Conclusie: geen non-conformiteit
3.21
Het voorgaande betekent dat de kantonrechter aan het beroep op non-conformiteit voorbijgaat en [gedaagden01] niet aansprakelijk zijn voor de gevorderde herstelkosten. Daarbij kan in het midden blijven of [eisers01] zich tijdig bij [gedaagden01] hebben beklaagd over de gestelde gebreken.
Beroep op dwaling
3.22
Aangezien het beroep op non-conformiteit niet slaagt, moet de kantonrechter nog wel beoordelen of het (meer subsidiaire) beroep van [eisers01] op dwaling alsnog leidt tot een betalingsverplichting van [gedaagden01] [eisers01] beogen met dit beroep (de gevolgen van de) koopovereenkomst zo te wijzigen dat de koopprijs wordt verminderd met de herstelkosten van de gestelde (verborgen) gebreken.
3.23
De vordering van [eisers01] kan echter ook niet op deze grond worden toegewezen.
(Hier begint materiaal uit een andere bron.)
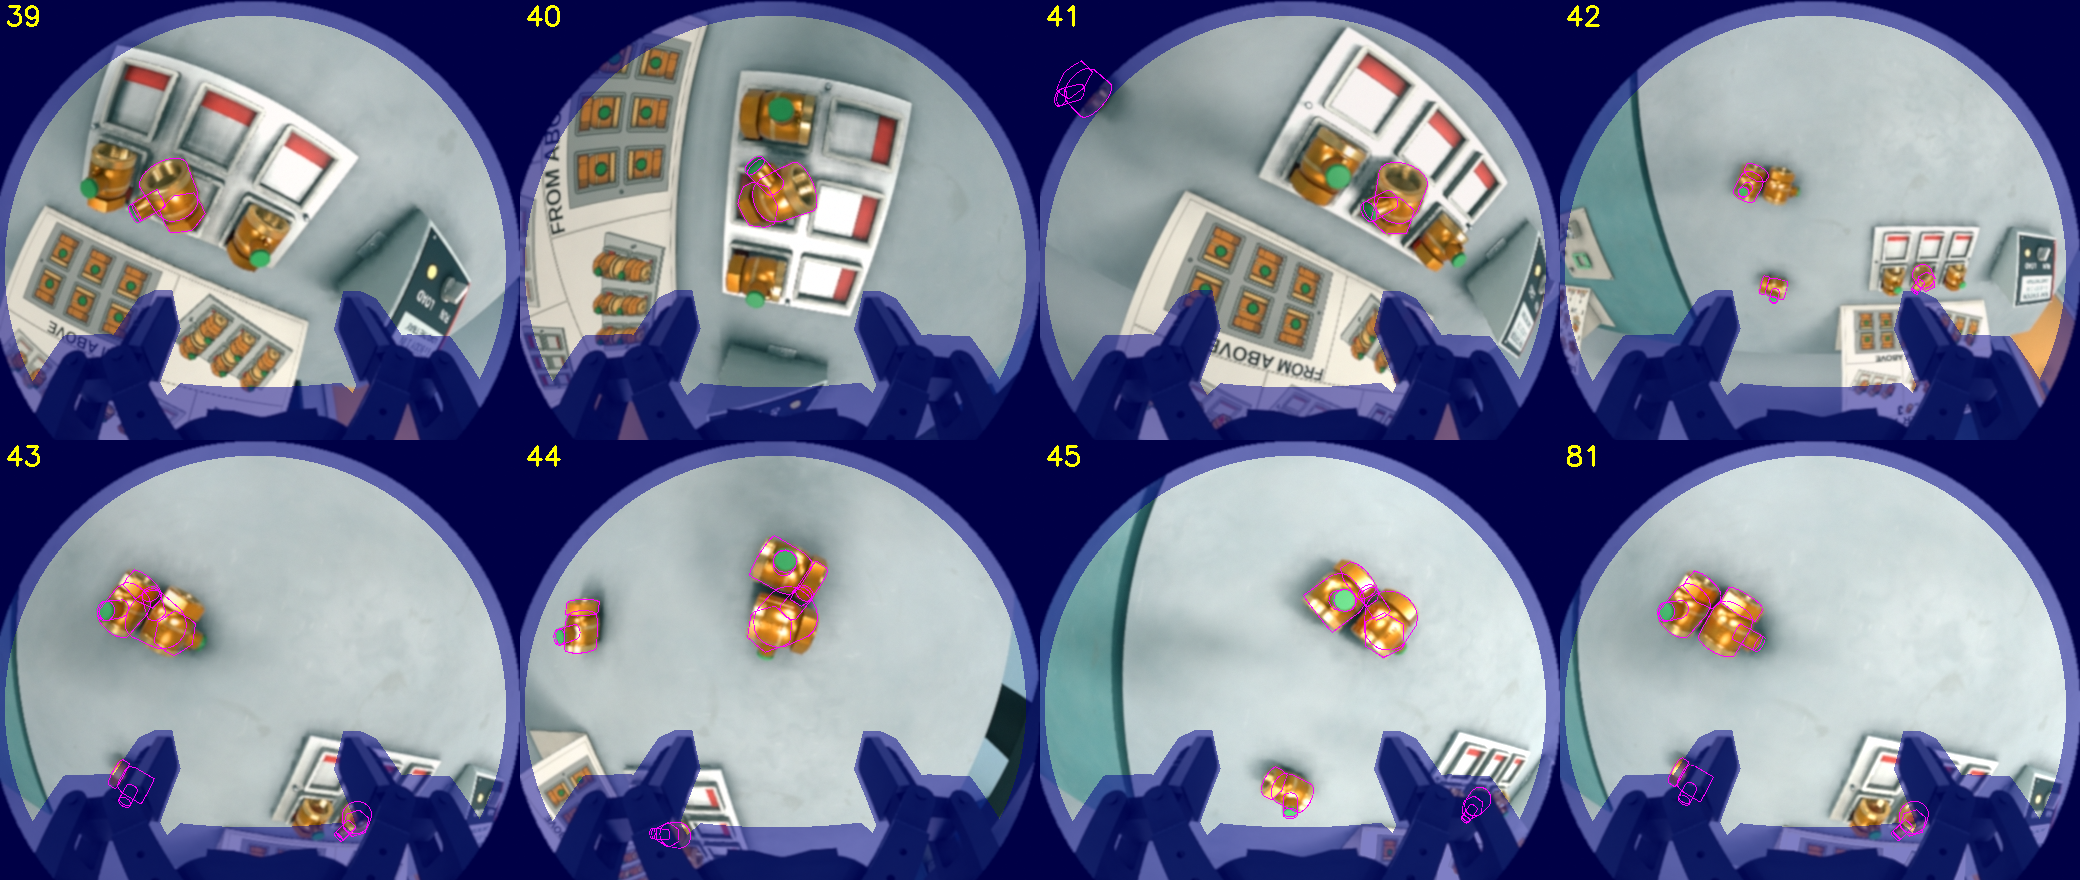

De kantonrechter legt uit waarom.
3.24
Alleen als [eisers01] op grond van dwaling bevoegd zijn tot vernietiging van de koopovereenkomst kan de rechter – in plaats daarvan – de gevolgen van de overeenkomst wijzigen ter opheffing van geleden nadeel (art. 6:230 lid 2 BW). [eisers01] verwijten [gedaagden01] samengevat dat zij bekend waren met de gestelde gebreken en daarover onjuiste inlichtingen hebben verstrekt of informatie hebben achtergehouden. [eisers01] doen daarmee een beroep op de dwalingsgronden als bedoeld in artikel 6:228 lid 1 sub a en b BW.
3.25
Deze dwalingsgronden gaan niet op als niet vaststaat dat de gestelde gebreken tijdens het sluiten van de koopovereenkomst bestonden en [gedaagden01] daarmee op dat moment bekend waren. Een beroep op dwaling gaat ook niet op als [eisers01] ter zake hebben afgezien van onderzoek dat redelijkerwijze van hen gevergd kon worden.
3.26
Hiervoor oordeelde de kantonrechter al dat [eisers01] onvoldoende hebben onderbouwd dat het sunscreen en de douchekraan ten tijde van de eigendomsoverdracht gebrekkig waren (r.o. 3.14-3.15) en [eisers01] ten onrechte geen onderzoek hebben laten verrichten naar het zonnescherm (r.o. 3.12)). Alleen daarom kan het beroep op dwaling al niet slagen.
3.27
Los daarvan betwisten [gedaagden01] gemotiveerd dat zij ten tijde van de verkoop van de gestelde gebreken op de hoogte waren. Aangezien [eisers01] zich op dwaling beroepen, lag het op hun weg met (voldoende) concrete feiten en omstandigheden aan te kleden waarom [gedaagden01] afwisten van de gestelde gebreken. Die aankleding ontbreekt. Hun algemene opvatting dat zij het ongeloofwaardig vinden dat [gedaagden01] niet met de gestelde gebreken bekend waren, geven [eisers01] geen of te weinig feitelijke onderbouwing.
3.28
Kortom, de kantonrechter gaat ook aan het beroep op dwaling voorbij.
Conclusie
3.29
De kantonrechter concludeert dat [gedaagden01] linksom of rechtsom geen herstelkosten aan [eisers01] hoeven te betalen. Dat betekent ook dat [eisers01] geen recht hebben op vergoeding van buitengerechtelijke kosten.
Proceskosten
3.3
Omdat de kantonrechter [eisers01] ongelijk geeft, moeten zij de proceskosten van [gedaagden01] vergoeden. Omdat [gedaagden01] in persoon procederen, stelt de kantonrechter de proceskosten tot aan dit vonnis vast op €50,- aan reis-, verblijf- en verletkosten (art. 238 lid 1 Rv)

4.De beslissing

De kantonrechter,
4.1
wijst de vorderingen van [eisers01] af;
4.2
veroordeelt [eisers01] in de proceskosten van [gedaagden01] , tot aan dit vonnis vastgesteld op €50,-.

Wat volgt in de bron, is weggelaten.